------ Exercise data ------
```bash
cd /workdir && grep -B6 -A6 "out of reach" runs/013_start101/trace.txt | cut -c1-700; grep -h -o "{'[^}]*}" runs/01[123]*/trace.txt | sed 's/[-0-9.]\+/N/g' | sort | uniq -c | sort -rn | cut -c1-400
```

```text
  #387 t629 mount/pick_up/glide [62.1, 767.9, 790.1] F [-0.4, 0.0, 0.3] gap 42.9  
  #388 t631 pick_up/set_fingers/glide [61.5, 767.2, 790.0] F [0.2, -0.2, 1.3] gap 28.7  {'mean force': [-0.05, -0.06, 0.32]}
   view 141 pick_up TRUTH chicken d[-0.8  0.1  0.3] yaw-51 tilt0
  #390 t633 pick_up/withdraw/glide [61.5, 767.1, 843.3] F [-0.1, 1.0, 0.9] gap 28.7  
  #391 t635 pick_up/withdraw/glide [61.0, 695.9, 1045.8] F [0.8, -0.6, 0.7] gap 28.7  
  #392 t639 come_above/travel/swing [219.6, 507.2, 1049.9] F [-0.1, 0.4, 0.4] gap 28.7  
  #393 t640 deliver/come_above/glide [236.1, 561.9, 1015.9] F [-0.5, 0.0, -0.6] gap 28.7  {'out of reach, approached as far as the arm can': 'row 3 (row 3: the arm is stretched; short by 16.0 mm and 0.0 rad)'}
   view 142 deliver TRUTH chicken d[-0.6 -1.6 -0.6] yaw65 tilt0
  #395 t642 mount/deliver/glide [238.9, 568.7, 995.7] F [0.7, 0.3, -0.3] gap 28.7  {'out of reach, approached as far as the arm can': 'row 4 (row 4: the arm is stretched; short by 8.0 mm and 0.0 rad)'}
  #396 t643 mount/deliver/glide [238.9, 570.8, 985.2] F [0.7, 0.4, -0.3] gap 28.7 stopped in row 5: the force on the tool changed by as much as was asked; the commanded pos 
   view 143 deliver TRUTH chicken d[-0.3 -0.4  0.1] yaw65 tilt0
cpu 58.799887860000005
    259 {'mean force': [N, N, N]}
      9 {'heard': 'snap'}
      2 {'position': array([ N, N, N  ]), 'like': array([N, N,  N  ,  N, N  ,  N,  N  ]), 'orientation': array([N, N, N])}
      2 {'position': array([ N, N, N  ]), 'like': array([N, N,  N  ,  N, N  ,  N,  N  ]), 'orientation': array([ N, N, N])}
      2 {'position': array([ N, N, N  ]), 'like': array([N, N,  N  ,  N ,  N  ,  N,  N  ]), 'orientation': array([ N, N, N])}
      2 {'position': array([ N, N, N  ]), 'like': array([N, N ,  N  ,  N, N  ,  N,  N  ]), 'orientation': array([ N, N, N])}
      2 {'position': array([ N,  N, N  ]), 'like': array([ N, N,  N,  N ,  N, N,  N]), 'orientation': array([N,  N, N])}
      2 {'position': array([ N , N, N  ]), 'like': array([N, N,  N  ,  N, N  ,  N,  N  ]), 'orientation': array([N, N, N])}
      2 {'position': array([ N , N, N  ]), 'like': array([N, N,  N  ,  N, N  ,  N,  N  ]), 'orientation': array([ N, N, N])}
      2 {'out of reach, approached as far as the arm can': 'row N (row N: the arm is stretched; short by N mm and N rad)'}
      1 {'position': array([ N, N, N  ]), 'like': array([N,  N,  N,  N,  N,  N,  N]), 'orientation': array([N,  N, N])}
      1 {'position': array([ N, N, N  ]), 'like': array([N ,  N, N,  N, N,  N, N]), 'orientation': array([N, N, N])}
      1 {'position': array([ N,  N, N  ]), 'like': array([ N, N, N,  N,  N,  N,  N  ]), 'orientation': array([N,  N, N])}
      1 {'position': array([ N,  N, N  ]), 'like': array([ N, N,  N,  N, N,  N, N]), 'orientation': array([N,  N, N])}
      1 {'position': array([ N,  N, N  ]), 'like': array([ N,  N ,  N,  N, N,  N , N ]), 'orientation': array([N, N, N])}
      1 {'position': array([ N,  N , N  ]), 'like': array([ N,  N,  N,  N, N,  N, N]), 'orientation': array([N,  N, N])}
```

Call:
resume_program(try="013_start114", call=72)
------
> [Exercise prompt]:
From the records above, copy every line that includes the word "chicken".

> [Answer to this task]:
   view 141 pick_up TRUTH chicken d[-0.8  0.1  0.3] yaw-51 tilt0
   view 142 deliver TRUTH chicken d[-0.6 -1.6 -0.6] yaw65 tilt0
   view 143 deliver TRUTH chicken d[-0.3 -0.4  0.1] yaw65 tilt0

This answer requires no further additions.